Zack holds up his hand. “Slow down. Let’s start with who’s been killed.”
“Charlotte Barakov, for one. That’s where it started. When Mother hired Davis Mager to get rid of her. It was crazy and stupid, not to mention wrong.” He shakes his head. “But what that man has forced her to do since . . .”
Zack takes a seat on the edge of the desk. “So your mother hired Mager to kill the first Mrs. Barakov, then what? He blackmailed her?”
Alan nods. “Yes. About a year after Mager got rid of Charlotte, he contacted Mother. His daughter was in need of a heart transplant. Only he didn’t want to wait for a voluntary donor. He blackmailed Mother into helping him identify the right person, then into doing the surgery. Naively, she thought that would be the end of it. But it got her in deeper. Gave Mager the idea that they could harvest organs and sell them on the black market. He had connections.
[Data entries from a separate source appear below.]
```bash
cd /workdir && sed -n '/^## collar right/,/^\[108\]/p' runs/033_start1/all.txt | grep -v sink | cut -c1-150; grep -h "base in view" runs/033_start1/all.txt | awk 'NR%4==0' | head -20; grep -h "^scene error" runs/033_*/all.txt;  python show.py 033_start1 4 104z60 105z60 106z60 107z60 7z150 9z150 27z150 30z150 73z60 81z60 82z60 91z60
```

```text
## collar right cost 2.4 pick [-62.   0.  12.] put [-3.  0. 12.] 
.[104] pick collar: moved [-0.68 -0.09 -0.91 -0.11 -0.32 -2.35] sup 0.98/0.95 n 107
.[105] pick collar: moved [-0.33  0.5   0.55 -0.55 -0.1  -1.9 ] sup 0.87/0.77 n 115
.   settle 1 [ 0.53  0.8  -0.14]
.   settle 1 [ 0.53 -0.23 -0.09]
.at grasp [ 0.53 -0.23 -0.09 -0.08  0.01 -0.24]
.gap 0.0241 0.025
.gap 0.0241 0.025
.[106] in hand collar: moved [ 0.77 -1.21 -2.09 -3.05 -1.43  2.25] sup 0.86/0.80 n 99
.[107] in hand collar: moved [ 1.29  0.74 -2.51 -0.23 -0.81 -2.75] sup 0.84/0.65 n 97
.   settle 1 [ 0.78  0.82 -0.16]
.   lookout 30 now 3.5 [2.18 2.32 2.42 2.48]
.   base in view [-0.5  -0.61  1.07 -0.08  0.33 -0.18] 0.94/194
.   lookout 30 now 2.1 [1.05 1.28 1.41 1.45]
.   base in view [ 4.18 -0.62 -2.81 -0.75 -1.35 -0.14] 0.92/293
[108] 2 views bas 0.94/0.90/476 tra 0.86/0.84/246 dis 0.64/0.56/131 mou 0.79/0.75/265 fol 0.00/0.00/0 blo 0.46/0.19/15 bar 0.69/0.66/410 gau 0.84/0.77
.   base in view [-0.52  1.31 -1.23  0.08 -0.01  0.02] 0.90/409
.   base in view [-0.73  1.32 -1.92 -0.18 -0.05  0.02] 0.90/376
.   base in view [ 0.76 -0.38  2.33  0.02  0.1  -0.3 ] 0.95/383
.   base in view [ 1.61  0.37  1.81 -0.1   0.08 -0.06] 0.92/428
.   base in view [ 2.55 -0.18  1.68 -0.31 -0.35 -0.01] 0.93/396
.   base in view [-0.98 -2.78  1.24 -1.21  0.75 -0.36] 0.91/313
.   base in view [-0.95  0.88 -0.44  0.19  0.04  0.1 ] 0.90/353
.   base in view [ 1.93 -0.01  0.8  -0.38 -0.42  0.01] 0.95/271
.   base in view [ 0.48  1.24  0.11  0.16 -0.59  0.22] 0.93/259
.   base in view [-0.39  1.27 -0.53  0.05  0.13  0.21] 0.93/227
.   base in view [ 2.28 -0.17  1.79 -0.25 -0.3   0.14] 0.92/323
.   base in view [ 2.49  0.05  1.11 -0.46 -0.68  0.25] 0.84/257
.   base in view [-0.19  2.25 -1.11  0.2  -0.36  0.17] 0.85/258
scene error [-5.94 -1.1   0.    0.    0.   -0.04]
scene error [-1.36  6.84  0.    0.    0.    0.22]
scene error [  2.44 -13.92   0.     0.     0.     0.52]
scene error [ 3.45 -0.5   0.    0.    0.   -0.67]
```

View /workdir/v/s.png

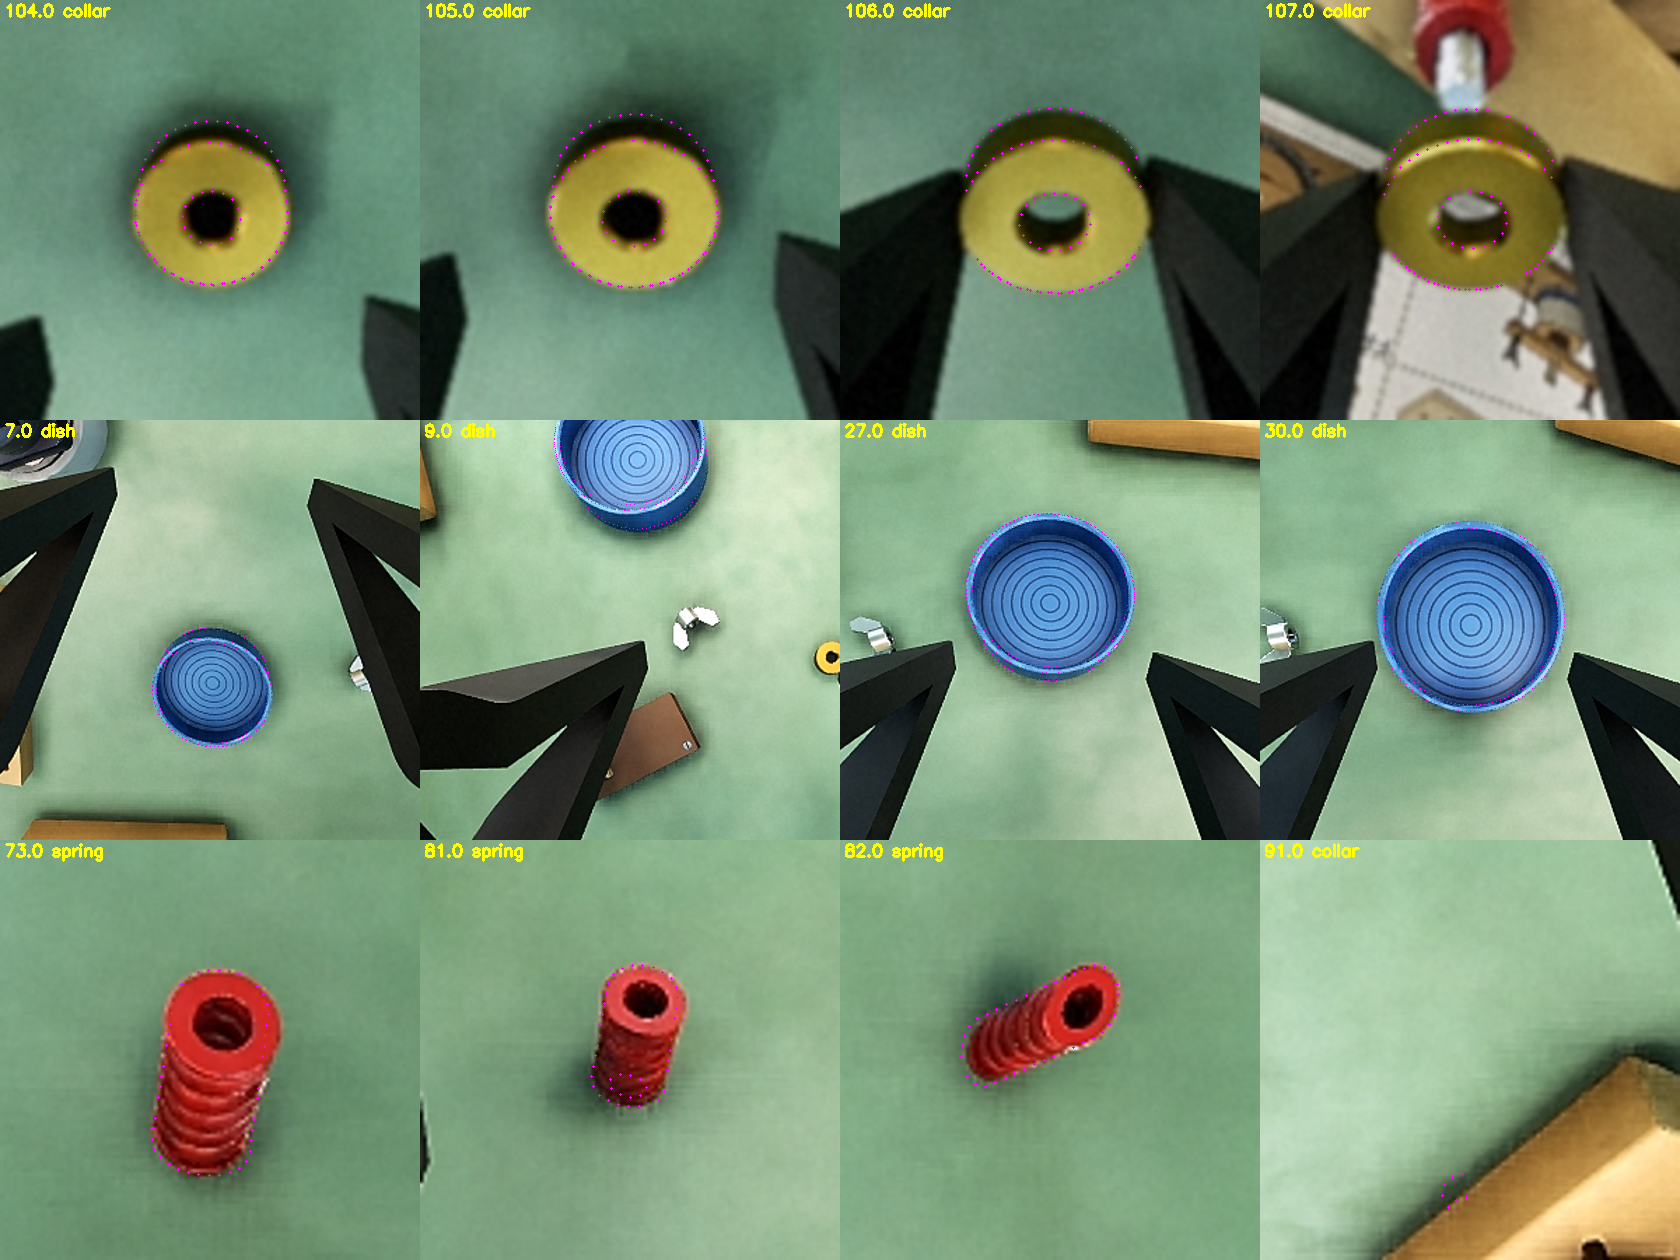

At first they targeted the homeless.” He stops abruptly, his eyes darting between Zack and me.
“And?” Zack encourages him to continue with a wave of his hand.
But Alan’s eyes have settled on me. “You didn’t flinch when I mentioned Isabella was a vampire.”
I cross my arms in front of my chest. “No, I didn’t. You said at first they targeted the homeless. Are you telling us at some point Mager and your mother shifted their focus to vampires?”
He nods. “She said she couldn’t live with what she was doing. But she couldn’t get out of it, either. She was getting in deeper and deeper. Then the idea came to her. She knew about Alexander’s experimentation, about his technique. She convinced Mager to invest, to allow her to explore the possibility of using vampires instead of humans. They’re already dead. And their organs regenerate.”
“Your mother and Mager are kidnapping vampires, then harvesting and selling vampire organs?” asks Zack.
“Apparently vampires are universal donors. Mother discovered a vampire organ can be transplanted into a human with no danger of rejection. Mager’s doing the kidnapping.” Alan’s face turns red. “Although it seems Mother has looked through Alexander’s patients’ records from time to time to find ‘prospects.’ Her word, not mine.”
I sit again, trying to absorb what he’s telling me. “And then your mother operates on these prospects against their will?”